As the beams move downward, they’re not doing anything fancy: they’re going down each row, one by one, one beam (in multiple timelines) per column. This means we can store beams/timeline counts in something like a list or a dict, with each entry corresponding to one beam in one column, and updating the timeline counts as we go down each row.

I’ll go with a list for this, as it ends up being faster than using a dict. We can quickly initialize a list of all zeros by multiplying [0] by the number of entries we want, and then we can set the starting column as being reached in one timeline so far.

2025\day07\solution.py
class Solution(StrSplitSolution):
def solve(self) -> tuple[int, int]:
first_row, *last_rows = self.input
start = first_row.index("S")
num_splits = 0
# Keep track of the number of timelines in which a beam reaches
# each column
timelines = [0] * len(first_row)
timelines[start] = 1
...

Then, for each row after the first one, we update the beams/timeline counts. For a beam-split to occur in a certain column, two things need to be true:

  1. That column’s character in the row is a splitter (^).
  2. That column will be reached by any timelines.

If those conditions aren’t both true, we can ignore this column. Otherwise, the beams there will have to split, which requires three steps:

  1. To tally it, we add 1 to num_splits.
  2. To perform the split, we add the timeline count of this column to the timeline counts of the adjacent columns.
  3. To prevent any beams from continuing down the same column, we zero out the timeline count of this column.2
2025\day07\solution.py
class Solution(StrSplitSolution):
...
for row in last_rows:
for col, char in enumerate(row):
# The timelines will only change when any timeline
# reaches a splitter
if not (char == "^" and timelines[col]):
continue
num_splits += 1
# Split this column's timelines to both sides
timelines[col - 1] += timelines[col]
timelines[col + 1] += timelines[col]
# No timelines will continue in this column
# HACK This overwrites beams in the case of two adjacent
# splitters, but that never happens in the input.
timelines[col] = 0
return num_splits, sum(timelines)

From there, we can return the number of splits for Part 1, and the sum of the currently active timelines for Part 2.

This gets us an answer in about 0.57 milliseconds on my machine — 24 times faster than our previous approach — and removes all dependencies! Very much worth a revisit in my book.

Footnotes

  1. His Advent of Code solutions are always very terse, and often contain brilliant insights.
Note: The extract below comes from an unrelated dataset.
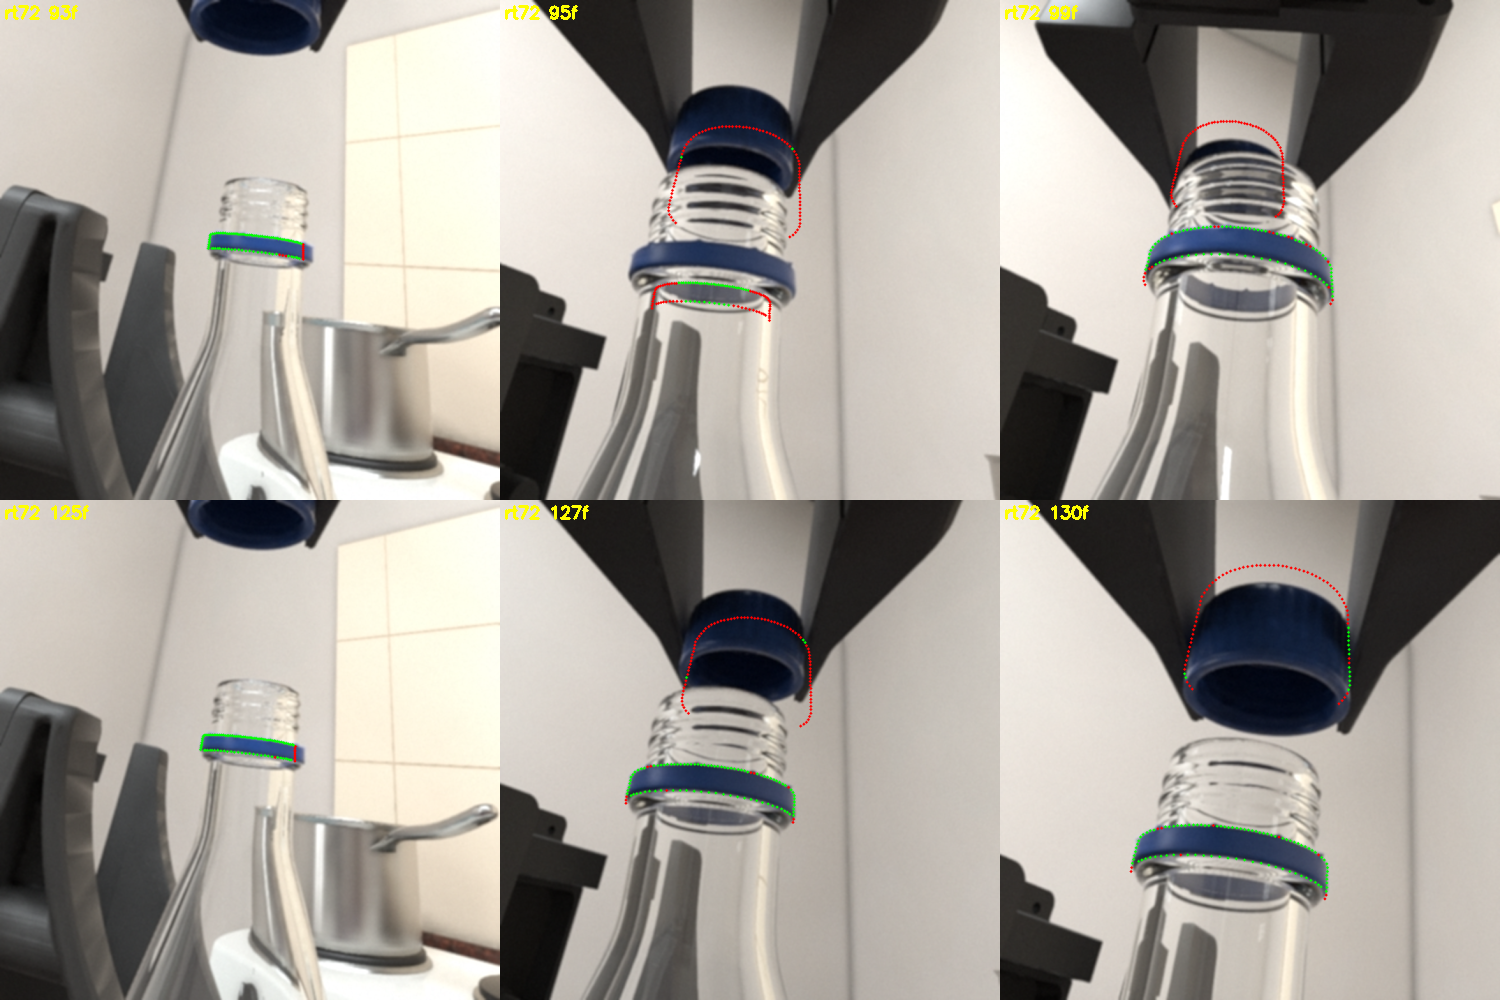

He shares his solutions in the r/adventofcode subreddit (instead of on GitHub or similar), and this solution comment of his contains links to all of his 2025 solutions. I would definitely recommend checking them out!

  2. The one flaw with this approach as-is is that it would overwrite some timelines if two splitters were directly next to each other. This doesn’t happen in the input, though, so that’s okay.

    If we wanted to account for this, we could initialize a separate list to store the new timeline states, and then only store them back to the original timeline states after the row is done processing. I considered doing that anyway for the purity of it — but again, this scenario doesn’t happen in the input.